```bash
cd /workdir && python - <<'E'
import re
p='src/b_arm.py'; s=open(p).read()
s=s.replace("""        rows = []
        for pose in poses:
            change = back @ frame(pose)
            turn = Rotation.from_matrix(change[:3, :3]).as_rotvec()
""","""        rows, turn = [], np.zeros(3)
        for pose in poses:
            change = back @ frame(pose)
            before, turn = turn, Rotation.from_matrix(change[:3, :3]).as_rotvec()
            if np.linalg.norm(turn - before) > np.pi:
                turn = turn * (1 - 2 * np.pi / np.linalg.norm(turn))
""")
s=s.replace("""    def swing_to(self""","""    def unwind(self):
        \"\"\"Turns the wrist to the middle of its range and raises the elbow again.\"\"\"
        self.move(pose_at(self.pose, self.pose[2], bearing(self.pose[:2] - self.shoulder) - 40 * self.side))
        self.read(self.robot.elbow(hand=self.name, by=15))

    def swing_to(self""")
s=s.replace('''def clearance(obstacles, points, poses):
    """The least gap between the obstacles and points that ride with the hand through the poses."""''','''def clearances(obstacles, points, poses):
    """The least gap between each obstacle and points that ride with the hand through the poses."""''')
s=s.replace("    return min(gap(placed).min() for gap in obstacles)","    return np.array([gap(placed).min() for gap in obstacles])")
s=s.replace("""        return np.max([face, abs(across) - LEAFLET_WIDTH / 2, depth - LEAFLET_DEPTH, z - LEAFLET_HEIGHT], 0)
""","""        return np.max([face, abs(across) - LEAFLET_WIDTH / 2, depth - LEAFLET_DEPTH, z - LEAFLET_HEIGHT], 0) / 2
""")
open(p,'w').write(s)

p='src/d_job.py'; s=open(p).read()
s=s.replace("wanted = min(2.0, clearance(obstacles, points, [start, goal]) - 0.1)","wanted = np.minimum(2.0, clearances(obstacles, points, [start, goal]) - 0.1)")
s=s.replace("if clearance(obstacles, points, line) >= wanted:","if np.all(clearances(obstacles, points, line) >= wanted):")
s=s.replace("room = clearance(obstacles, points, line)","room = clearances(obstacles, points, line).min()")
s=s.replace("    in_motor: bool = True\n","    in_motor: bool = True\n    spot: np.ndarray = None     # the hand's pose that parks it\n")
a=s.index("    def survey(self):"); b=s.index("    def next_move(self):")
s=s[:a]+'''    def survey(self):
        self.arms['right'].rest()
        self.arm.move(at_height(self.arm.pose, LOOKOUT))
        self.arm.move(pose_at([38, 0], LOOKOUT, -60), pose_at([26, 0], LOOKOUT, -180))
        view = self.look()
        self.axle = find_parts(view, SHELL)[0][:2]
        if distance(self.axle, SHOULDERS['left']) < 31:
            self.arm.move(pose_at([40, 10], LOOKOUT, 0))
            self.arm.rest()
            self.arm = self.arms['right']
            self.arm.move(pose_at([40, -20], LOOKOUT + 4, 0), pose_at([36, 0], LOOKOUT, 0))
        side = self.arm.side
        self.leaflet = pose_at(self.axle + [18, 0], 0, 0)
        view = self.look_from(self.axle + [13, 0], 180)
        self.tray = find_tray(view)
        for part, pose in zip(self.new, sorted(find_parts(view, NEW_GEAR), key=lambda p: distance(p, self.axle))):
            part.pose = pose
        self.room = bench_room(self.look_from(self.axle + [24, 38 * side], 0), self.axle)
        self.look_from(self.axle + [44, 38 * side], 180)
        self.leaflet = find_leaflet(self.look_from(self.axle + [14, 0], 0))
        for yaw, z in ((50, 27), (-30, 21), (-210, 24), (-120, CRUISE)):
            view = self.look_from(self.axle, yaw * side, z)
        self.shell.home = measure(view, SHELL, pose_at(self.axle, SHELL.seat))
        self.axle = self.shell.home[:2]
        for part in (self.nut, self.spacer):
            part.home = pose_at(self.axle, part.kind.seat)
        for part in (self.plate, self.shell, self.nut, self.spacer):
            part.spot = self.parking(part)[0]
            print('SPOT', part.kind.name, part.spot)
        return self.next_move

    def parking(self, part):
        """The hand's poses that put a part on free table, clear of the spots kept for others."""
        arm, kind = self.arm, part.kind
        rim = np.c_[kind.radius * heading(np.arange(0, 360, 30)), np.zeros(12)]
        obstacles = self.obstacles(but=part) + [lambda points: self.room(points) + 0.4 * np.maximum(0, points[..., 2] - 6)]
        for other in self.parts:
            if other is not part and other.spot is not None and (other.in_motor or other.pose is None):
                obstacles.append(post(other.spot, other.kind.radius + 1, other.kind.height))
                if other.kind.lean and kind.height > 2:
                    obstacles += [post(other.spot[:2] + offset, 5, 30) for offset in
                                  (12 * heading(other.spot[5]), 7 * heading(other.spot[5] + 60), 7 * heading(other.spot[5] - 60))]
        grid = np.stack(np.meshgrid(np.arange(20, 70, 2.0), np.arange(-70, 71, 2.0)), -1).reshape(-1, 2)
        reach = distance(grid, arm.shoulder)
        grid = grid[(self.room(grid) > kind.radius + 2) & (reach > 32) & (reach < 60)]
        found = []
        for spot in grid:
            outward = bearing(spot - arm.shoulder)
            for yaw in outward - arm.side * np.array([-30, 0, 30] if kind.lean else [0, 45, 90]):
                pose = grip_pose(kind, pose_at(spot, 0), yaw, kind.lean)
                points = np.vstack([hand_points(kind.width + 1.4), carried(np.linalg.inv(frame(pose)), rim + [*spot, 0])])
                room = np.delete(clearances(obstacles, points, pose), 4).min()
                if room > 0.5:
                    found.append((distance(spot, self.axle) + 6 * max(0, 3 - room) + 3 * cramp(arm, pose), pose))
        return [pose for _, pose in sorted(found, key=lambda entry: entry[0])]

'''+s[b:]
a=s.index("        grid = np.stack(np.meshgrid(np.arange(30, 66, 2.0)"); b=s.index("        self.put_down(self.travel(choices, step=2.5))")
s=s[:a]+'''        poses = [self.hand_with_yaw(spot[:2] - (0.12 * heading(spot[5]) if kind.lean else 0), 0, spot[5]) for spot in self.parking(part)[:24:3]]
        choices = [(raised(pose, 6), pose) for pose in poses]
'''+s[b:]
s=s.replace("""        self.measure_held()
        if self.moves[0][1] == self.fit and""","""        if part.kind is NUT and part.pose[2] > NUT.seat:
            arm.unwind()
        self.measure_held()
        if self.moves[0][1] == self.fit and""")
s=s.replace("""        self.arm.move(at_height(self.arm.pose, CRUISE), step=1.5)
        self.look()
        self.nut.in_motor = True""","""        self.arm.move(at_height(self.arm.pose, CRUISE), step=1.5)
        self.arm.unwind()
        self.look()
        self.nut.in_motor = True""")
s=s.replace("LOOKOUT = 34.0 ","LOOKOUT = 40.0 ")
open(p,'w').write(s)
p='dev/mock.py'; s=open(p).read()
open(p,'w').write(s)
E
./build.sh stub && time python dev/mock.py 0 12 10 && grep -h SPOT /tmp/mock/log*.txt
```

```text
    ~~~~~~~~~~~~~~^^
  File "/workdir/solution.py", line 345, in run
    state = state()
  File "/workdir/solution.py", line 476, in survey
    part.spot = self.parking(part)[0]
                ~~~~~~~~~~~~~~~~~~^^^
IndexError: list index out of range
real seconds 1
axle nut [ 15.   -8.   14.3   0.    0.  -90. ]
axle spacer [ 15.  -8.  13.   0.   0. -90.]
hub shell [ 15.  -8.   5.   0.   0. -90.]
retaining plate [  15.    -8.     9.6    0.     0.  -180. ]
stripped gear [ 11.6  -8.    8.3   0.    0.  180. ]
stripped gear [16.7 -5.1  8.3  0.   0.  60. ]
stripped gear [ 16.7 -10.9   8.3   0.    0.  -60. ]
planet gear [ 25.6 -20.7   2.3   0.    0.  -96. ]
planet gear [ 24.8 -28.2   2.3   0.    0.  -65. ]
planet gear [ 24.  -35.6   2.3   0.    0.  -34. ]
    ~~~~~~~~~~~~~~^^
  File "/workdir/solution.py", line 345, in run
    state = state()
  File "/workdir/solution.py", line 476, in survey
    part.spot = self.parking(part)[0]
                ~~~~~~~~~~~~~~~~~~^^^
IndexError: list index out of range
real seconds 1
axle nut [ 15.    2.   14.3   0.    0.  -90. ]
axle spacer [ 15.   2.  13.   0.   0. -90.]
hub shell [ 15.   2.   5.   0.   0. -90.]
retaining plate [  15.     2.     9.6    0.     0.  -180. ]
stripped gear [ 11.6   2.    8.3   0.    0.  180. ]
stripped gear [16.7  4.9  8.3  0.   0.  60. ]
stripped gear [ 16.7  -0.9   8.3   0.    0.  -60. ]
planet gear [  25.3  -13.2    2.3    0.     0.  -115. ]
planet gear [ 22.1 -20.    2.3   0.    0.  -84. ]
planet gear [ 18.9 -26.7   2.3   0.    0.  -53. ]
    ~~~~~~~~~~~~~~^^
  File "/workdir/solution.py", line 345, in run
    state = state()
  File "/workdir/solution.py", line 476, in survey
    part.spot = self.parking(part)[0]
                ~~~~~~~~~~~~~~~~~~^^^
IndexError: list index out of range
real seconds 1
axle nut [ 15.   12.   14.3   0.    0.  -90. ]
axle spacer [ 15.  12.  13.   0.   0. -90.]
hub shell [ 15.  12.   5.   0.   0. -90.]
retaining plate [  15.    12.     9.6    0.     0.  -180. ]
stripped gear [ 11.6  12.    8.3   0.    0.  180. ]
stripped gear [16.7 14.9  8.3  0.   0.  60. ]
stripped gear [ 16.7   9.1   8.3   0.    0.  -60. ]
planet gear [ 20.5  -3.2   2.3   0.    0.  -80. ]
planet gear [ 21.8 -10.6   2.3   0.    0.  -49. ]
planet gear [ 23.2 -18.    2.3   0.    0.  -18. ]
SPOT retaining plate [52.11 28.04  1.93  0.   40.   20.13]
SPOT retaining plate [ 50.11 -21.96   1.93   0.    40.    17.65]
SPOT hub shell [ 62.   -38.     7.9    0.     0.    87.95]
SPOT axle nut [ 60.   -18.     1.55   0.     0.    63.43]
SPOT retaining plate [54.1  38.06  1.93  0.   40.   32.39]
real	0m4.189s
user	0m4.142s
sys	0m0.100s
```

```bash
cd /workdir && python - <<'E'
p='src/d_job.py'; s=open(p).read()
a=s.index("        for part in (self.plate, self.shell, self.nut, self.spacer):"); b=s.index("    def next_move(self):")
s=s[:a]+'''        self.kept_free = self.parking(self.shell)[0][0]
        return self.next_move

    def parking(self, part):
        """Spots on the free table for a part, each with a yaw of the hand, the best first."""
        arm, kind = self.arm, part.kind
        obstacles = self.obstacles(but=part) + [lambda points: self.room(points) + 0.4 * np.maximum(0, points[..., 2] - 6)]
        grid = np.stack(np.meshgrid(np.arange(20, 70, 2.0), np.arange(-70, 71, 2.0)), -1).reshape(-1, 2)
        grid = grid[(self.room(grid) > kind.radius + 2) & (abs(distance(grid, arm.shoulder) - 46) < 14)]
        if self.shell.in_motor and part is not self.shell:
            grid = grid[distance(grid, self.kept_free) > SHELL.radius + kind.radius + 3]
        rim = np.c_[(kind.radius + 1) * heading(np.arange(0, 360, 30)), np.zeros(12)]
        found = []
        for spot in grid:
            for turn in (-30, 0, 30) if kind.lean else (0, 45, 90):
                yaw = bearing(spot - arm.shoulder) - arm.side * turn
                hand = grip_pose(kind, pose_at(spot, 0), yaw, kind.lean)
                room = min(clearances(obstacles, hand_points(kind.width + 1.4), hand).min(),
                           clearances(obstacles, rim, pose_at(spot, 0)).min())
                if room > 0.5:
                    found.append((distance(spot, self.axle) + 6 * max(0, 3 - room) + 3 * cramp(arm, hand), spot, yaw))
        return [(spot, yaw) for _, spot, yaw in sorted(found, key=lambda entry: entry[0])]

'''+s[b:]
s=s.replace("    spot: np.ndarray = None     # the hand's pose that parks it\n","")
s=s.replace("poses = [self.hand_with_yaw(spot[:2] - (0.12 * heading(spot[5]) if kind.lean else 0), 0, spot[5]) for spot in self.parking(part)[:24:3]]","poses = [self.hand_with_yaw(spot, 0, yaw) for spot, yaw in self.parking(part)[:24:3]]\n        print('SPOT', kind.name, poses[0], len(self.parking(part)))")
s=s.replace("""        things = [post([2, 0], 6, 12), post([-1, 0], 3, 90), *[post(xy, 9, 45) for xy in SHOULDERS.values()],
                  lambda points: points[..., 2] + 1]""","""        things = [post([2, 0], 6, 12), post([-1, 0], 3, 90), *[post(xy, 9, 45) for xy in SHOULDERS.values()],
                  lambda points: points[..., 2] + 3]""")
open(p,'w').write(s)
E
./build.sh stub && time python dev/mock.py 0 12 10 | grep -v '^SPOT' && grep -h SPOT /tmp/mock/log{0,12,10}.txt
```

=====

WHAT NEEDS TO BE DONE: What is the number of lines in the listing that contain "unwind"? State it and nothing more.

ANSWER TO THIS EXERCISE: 3